Re: Should events be preferably sent to the Window or the nearest object?

2014-04-10 Thread Mounir Lamouri
On Thu, 10 Apr 2014, at 0:01, Arthur Barstow wrote:
> Perhaps it would be good then to file a bug for the Screen Orientation 
> spec and/or to add a related note to the ED. WDYT?

https://www.w3.org/Bugs/Public/show_bug.cgi?id=25310

-- Mounir



Re: Should events be preferably sent to the Window or the nearest object?

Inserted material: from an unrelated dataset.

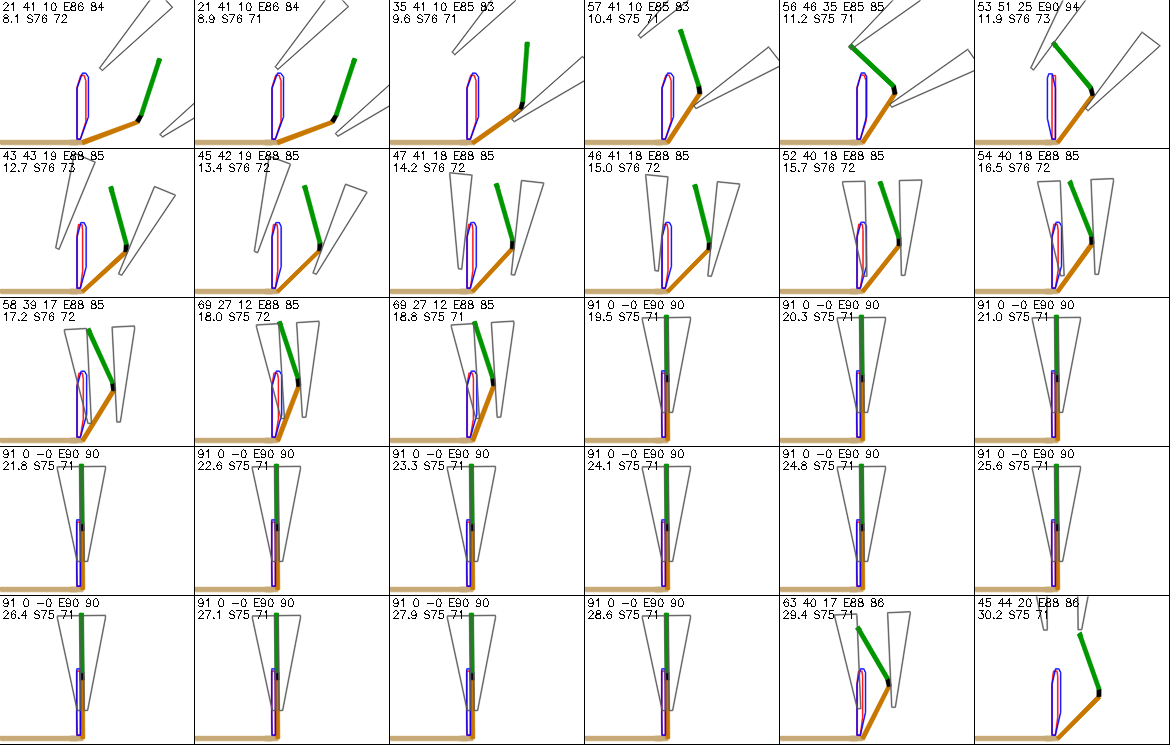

2014-04-09 Thread Arthur Barstow

On 4/7/14 5:33 PM, ext Mounir Lamouri wrote:

On Tue, 8 Apr 2014, at 8:37, Ian Hickson wrote:

On Mon, 7 Apr 2014, Marcos Caceres wrote:

On March 20, 2014 at 2:30:55 PM, Marcos Caceres (w...@marcosc.com) wrote:

On March 20, 2014 at 12:58:44 PM, Tab Atkins Jr. wrote:

Agreed. The exact target isn't very important here, and so being
consistent with legacy event firing for the same system is probably
a good idea.

Agree. Let's go with consistency, even though it feels a bit weird.

Ian, would it be possible to have some kind of hook in HTML to give us
this behaviour for free?

That is, given an event handler IDL attribute on some interface, we get
the HTML attribute equivalent on body element (all wired up and ready to
be used). That would be useful in that we wouldn't need to define the
HTML onorientationchange attribute in the Orientation Lock spec (and all
future specs). This could really help with consistency.

I'm very happy to add any such attributes to the HTML spec, just file a
bug once you're confident that it won't change.

When we will be in LC and close to CR, I will file a bug to remove the
monkey patching I am doing on the HTML spec.


Perhaps it would be good then to file a bug for the Screen Orientation 
spec and/or to add a related note to the ED. WDYT?


-AB





Re: Should events be preferably sent to the Window or the nearest object?

2014-04-07 Thread Mounir Lamouri
On Tue, 8 Apr 2014, at 8:37, Ian Hickson wrote:
> On Mon, 7 Apr 2014, Marcos Caceres wrote:
> > On March 20, 2014 at 2:30:55 PM, Marcos Caceres (w...@marcosc.com) wrote:
> > > On March 20, 2014 at 12:58:44 PM, Tab Atkins Jr. wrote:
> > > > Agreed. The exact target isn't very important here, and so being 
> > > > consistent with legacy event firing for the same system is probably 
> > > > a good idea.
> > >
> > > Agree. Let's go with consistency, even though it feels a bit weird.
> > 
> > Ian, would it be possible to have some kind of hook in HTML to give us 
> > this behaviour for free? 
> > 
> > That is, given an event handler IDL attribute on some interface, we get 
> > the HTML attribute equivalent on body element (all wired up and ready to 
> > be used). That would be useful in that we wouldn't need to define the 
> > HTML onorientationchange attribute in the Orientation Lock spec (and all 
> > future specs). This could really help with consistency.  
> 
> I'm very happy to add any such attributes to the HTML spec, just file a 
> bug once you're confident that it won't change.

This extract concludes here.